PinheadLarry
PinheadLarry

Reputation: 117

understanding the keywords eax and mov

I am trying to understand the registers in asm but every website I look at just assumes I know something about registers and I just cannot get a grip on it. I know about a books worth of c++ and as far as I know mov var1,var2 would be the same thing as var1 = var2, correct?

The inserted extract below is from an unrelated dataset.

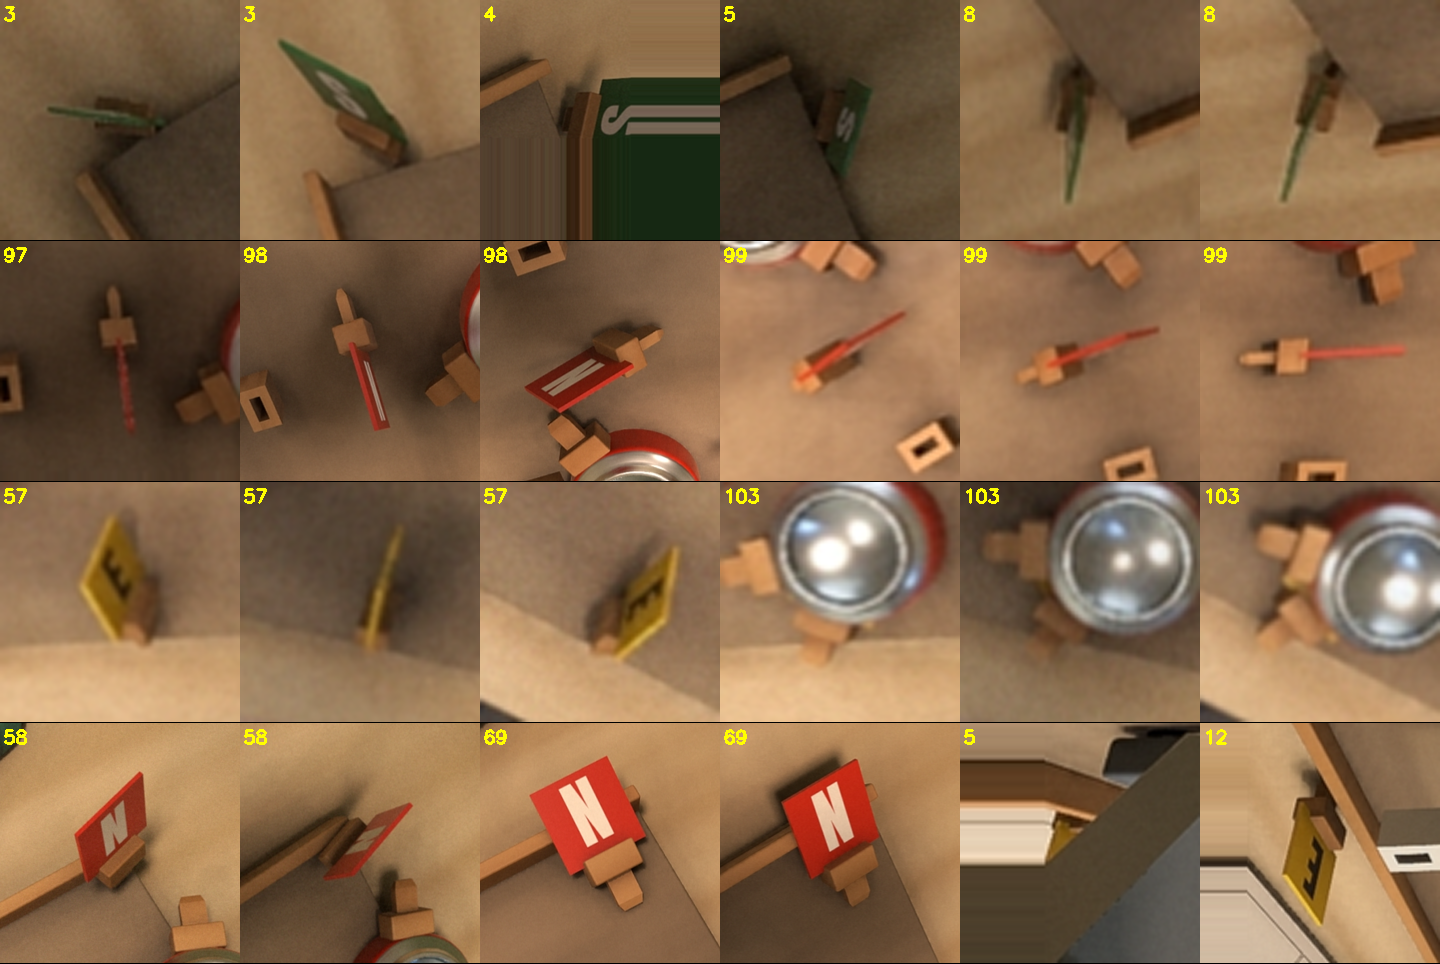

But with the eax register I am completely lost. Any help is appreciated.

Upvotes: 1

Views: 885

Answers (3)

Romaine Carter
Romaine Carter

Reputation: 655

Think of eax as a location in memory where a value can be stored, much like in c++ where int, long,... and other types specify the size of the location in memory of a variable. The eax register simply points to a storage location in memory, which on x86 computers is 32 bits. The e part of eax means extended. This register -> memory location is automatically used by the multiplication and division operators and normally called the extended accumulator register.

Upvotes: 0

davmac
davmac

Reputation: 20631

Consider registers as per-processor global variables. There's "eax", "ebx", and a bunch of others. Furthermore, you can only perform certain operations via registers - for example there's no instruction to read from one memory location and write it to another (except when the locations are denoted by certain registers - see movsb instruction, etc).

So the registers are generally used only for temporary storage of values that are needed for some operation, but they usually are not used as global variables in the conventional sense.

You are right that "mov var1, var2" is essentially an assignment - but you cannot use two memory-based variables as operands; that's not supported. You could instead do:

mov eax, var1
mov var2, eax

... which has the same effect, using the eax register as a temporary.

Upvotes: 3

Foo Bah
Foo Bah

Reputation: 26271

eax refers to a processor register (essentially a variable)

mov is an instruction to copy data from one register to another. So essentially you are correct (in a handwavey sense)

Do you have an example assembly block you want to discuss?